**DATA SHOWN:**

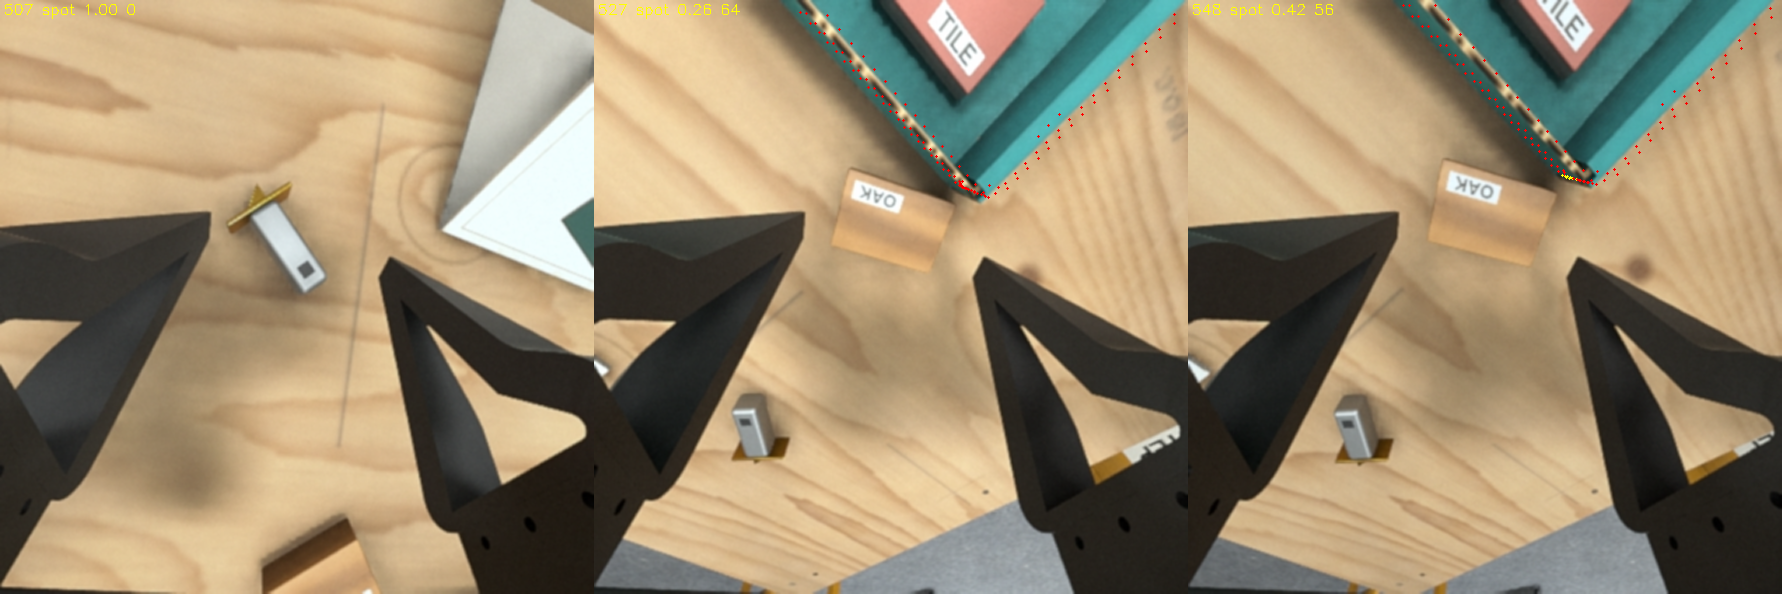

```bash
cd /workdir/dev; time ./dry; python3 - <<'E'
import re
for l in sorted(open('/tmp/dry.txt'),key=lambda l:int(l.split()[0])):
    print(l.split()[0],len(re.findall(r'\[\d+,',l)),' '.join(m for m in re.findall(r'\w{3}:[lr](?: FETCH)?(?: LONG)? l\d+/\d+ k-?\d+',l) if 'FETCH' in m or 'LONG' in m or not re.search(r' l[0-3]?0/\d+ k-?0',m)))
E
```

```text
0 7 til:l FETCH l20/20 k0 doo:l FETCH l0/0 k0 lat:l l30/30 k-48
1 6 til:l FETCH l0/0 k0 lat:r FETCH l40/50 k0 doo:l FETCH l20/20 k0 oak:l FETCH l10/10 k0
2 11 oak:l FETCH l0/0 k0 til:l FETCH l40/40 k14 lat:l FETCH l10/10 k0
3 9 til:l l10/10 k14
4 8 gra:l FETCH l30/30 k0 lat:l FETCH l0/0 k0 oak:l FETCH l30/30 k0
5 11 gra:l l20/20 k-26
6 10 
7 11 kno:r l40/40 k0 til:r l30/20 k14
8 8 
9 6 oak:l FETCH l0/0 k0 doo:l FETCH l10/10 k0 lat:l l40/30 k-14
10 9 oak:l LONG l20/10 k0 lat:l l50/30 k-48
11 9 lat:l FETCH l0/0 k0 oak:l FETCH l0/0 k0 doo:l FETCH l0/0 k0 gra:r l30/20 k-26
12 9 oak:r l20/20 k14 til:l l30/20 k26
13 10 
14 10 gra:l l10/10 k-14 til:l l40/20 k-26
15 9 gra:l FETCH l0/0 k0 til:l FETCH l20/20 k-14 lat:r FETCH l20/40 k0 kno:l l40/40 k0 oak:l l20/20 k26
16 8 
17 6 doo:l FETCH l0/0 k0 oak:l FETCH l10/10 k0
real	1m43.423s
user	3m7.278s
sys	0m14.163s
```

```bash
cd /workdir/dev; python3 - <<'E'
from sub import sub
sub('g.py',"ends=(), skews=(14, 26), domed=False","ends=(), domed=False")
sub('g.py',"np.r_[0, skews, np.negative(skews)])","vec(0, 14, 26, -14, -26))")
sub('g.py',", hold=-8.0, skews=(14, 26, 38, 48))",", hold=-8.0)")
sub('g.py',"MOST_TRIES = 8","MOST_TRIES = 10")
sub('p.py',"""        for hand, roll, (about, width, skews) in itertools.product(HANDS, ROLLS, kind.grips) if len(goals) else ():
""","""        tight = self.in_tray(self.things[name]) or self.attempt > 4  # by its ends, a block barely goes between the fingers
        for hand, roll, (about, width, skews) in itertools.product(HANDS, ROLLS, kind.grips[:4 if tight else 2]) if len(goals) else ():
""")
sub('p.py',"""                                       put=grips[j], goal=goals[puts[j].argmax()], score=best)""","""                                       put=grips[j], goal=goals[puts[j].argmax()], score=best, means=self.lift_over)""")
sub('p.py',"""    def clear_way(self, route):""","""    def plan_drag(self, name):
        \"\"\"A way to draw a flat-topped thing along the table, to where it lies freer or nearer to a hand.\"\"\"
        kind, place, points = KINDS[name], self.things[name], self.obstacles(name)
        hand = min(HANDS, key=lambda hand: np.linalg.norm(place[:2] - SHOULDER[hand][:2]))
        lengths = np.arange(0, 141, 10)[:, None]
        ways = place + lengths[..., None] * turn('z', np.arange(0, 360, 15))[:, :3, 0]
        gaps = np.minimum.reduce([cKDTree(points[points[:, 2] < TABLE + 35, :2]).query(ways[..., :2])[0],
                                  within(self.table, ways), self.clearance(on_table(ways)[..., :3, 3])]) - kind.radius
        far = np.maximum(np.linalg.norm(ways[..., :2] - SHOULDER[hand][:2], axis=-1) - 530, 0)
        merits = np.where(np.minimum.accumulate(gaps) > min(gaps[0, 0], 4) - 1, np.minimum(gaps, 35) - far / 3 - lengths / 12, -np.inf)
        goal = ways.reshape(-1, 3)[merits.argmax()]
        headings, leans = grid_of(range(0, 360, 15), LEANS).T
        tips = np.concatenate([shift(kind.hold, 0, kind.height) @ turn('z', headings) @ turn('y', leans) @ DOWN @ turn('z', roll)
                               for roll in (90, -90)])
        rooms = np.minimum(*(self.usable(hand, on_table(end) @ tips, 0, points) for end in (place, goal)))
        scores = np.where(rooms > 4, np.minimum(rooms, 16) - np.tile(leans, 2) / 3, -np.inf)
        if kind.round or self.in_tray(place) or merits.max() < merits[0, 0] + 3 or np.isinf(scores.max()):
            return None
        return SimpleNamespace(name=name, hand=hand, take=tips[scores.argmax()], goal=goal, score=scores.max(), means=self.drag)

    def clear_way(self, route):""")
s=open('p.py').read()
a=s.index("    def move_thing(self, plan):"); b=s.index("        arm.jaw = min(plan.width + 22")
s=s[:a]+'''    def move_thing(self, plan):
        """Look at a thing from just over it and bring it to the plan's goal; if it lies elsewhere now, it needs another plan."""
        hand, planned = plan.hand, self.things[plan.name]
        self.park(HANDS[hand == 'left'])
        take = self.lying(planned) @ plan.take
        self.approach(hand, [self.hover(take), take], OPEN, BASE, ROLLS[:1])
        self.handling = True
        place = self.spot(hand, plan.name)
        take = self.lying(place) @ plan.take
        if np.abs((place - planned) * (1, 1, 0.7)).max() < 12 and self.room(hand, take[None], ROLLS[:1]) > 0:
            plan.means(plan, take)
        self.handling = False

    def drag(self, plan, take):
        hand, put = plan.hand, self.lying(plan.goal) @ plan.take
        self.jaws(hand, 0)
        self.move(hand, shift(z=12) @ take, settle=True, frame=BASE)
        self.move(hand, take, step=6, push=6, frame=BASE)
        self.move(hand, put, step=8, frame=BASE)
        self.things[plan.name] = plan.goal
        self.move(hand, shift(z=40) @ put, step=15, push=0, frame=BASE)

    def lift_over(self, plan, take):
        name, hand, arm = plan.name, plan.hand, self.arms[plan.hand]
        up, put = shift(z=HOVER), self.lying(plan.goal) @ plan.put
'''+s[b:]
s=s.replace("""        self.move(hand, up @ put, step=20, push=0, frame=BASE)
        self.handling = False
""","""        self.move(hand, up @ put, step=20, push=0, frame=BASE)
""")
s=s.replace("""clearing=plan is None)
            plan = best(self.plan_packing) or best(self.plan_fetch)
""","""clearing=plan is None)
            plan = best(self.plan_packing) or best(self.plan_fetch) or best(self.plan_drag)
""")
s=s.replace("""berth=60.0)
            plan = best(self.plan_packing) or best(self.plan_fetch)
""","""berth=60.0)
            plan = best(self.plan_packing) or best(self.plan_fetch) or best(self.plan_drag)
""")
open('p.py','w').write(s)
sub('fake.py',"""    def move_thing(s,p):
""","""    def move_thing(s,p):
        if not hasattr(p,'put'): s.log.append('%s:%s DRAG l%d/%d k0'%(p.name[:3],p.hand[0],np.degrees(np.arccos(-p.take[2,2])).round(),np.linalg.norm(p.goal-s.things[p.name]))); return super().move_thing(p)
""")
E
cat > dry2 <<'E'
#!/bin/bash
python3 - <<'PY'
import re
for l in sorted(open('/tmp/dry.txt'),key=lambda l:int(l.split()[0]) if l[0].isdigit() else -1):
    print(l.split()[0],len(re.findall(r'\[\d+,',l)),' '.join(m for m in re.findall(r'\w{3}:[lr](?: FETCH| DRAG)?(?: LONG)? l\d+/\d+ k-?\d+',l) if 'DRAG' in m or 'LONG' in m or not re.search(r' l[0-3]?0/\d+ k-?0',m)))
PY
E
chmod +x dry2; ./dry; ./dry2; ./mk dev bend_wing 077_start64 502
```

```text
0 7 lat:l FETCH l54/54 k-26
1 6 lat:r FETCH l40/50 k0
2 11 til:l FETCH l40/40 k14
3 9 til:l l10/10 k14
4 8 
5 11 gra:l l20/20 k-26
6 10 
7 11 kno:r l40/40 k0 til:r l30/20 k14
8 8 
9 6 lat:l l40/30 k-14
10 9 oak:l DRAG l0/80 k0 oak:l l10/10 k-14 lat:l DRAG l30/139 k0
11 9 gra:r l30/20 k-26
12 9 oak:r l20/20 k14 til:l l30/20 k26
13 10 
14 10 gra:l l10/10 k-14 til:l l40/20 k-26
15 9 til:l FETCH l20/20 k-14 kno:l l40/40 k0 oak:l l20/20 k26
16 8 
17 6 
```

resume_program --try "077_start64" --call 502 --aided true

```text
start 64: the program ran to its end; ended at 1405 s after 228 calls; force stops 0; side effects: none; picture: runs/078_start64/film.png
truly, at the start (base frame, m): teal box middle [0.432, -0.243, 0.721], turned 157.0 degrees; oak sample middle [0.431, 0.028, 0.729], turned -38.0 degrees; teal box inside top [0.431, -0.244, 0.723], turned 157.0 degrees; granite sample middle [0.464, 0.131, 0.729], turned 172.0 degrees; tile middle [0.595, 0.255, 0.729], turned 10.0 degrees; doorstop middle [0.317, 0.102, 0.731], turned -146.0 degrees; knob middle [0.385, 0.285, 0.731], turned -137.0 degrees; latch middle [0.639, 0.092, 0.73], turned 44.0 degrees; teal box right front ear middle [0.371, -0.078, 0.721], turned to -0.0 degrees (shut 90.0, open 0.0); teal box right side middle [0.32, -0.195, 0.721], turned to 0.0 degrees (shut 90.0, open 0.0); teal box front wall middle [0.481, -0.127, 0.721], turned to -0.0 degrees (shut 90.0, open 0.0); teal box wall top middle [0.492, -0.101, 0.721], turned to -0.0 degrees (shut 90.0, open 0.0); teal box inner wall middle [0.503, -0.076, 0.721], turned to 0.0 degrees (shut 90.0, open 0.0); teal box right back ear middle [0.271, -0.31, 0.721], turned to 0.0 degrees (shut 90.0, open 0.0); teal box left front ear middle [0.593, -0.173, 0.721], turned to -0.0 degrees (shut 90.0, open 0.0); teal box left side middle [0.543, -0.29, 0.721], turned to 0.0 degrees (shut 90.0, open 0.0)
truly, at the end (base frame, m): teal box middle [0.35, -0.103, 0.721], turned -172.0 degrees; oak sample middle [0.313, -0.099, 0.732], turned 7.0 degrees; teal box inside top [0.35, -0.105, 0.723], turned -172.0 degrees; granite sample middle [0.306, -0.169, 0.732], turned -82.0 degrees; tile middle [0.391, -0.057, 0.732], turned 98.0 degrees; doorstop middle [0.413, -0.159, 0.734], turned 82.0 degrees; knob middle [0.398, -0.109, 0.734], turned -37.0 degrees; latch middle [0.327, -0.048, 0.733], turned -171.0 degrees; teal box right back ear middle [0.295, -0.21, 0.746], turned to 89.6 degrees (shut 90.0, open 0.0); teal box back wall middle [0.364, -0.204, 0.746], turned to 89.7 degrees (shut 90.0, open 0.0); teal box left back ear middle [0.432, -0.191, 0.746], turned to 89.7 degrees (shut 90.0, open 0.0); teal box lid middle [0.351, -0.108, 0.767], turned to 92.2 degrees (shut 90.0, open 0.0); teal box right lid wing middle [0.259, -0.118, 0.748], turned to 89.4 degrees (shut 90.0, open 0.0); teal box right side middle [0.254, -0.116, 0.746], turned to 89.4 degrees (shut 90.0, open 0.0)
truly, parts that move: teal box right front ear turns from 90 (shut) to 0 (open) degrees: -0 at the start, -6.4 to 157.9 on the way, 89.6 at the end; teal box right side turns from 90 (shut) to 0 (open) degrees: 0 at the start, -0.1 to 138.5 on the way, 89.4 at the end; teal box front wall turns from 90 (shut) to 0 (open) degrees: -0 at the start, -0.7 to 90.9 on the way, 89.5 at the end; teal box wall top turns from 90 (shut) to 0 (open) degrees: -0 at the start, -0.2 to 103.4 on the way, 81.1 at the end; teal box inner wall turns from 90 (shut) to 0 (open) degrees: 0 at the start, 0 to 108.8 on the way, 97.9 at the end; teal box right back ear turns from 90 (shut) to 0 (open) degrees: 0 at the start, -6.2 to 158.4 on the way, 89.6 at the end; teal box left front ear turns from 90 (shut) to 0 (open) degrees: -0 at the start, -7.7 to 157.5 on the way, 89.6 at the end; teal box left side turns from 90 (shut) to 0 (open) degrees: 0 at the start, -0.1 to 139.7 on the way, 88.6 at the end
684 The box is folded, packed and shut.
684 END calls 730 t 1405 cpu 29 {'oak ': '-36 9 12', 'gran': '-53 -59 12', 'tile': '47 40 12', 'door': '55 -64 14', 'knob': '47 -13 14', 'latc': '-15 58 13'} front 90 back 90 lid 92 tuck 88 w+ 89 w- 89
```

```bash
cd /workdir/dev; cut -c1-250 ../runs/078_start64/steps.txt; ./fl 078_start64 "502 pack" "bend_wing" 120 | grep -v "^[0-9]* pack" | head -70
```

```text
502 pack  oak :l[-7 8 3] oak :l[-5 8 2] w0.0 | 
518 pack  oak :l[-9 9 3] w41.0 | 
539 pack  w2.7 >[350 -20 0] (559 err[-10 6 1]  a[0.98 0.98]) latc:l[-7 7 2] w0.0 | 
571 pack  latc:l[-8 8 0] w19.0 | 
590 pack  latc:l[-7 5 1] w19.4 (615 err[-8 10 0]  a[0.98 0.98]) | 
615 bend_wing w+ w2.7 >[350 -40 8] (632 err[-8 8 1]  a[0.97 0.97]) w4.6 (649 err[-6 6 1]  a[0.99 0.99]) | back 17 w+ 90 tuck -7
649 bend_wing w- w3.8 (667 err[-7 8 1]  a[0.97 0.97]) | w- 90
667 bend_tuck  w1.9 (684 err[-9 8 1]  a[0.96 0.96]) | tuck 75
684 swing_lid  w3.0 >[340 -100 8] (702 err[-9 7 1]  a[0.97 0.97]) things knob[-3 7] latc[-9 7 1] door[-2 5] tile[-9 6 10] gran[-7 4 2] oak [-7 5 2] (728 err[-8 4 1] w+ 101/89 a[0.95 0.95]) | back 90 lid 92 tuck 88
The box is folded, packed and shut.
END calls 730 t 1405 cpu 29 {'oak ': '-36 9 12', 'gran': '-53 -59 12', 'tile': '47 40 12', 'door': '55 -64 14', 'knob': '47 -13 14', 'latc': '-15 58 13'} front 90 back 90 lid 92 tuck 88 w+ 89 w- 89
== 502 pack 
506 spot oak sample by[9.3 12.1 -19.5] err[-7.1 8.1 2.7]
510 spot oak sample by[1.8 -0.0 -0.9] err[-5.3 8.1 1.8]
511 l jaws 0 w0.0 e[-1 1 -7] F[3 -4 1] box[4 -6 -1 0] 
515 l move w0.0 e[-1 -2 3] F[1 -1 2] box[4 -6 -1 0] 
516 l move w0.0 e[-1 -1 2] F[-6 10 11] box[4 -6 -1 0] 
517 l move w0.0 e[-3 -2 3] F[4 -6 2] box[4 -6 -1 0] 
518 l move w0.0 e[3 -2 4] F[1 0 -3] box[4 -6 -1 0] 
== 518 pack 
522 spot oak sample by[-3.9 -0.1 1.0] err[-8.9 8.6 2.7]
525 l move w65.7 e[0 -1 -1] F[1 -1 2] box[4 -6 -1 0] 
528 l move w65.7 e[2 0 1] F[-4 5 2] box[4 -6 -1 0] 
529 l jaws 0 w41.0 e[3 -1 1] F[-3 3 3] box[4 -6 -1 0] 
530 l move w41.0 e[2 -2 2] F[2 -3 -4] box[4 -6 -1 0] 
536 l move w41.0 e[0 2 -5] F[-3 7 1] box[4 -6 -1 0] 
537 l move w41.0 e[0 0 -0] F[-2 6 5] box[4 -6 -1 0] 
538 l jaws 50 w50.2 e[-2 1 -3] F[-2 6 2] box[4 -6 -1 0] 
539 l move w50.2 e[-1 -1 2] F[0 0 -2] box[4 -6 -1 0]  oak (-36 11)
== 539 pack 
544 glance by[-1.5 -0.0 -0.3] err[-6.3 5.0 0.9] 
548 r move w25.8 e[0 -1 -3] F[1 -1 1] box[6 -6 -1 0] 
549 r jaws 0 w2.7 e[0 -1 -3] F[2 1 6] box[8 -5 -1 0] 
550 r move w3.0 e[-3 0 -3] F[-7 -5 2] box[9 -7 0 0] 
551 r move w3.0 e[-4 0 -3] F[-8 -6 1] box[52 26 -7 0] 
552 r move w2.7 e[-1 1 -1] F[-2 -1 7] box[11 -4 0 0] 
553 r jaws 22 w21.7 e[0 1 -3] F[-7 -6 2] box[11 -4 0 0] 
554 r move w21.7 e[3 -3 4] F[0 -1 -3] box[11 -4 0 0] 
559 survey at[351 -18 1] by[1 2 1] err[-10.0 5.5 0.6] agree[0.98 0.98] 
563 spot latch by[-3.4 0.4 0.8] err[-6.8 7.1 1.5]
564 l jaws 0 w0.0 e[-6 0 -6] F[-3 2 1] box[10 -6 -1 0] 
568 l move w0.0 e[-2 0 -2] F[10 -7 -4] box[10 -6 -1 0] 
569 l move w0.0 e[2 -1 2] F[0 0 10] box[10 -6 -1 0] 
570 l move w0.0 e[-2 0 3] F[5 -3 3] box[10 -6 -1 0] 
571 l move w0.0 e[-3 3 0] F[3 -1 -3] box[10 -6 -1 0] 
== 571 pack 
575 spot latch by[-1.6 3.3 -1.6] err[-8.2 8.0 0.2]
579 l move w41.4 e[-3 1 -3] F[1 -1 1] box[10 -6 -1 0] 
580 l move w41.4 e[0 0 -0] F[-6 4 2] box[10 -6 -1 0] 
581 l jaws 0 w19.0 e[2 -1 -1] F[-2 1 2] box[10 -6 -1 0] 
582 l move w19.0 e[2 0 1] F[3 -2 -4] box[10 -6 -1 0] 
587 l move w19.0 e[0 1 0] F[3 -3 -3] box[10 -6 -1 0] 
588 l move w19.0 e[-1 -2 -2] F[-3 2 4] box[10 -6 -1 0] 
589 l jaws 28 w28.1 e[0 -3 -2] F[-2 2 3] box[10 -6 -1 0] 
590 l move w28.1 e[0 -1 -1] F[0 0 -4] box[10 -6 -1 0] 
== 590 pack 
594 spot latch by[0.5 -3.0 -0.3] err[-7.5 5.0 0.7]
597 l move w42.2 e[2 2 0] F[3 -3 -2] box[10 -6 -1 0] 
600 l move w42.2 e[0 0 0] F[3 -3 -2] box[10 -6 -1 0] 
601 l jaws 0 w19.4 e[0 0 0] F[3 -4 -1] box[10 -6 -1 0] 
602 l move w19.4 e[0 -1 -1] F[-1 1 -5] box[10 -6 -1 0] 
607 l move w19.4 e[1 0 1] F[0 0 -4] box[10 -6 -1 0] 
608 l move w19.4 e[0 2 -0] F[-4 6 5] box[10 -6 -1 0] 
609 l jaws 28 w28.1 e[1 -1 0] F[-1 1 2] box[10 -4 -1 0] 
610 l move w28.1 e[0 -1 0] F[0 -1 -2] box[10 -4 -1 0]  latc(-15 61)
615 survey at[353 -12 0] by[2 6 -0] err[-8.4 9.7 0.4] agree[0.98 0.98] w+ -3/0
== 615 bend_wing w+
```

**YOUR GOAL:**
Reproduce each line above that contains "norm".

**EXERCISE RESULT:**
        hand = min(HANDS, key=lambda hand: np.linalg.norm(place[:2] - SHOULDER[hand][:2]))
        far = np.maximum(np.linalg.norm(ways[..., :2] - SHOULDER[hand][:2], axis=-1) - 530, 0)
        if not hasattr(p,'put'): s.log.append('%s:%s DRAG l%d/%d k0'%(p.name[:3],p.hand[0],np.degrees(np.arccos(-p.take[2,2])).round(),np.linalg.norm(p.goal-s.things[p.name]))); return super().move_thing(p)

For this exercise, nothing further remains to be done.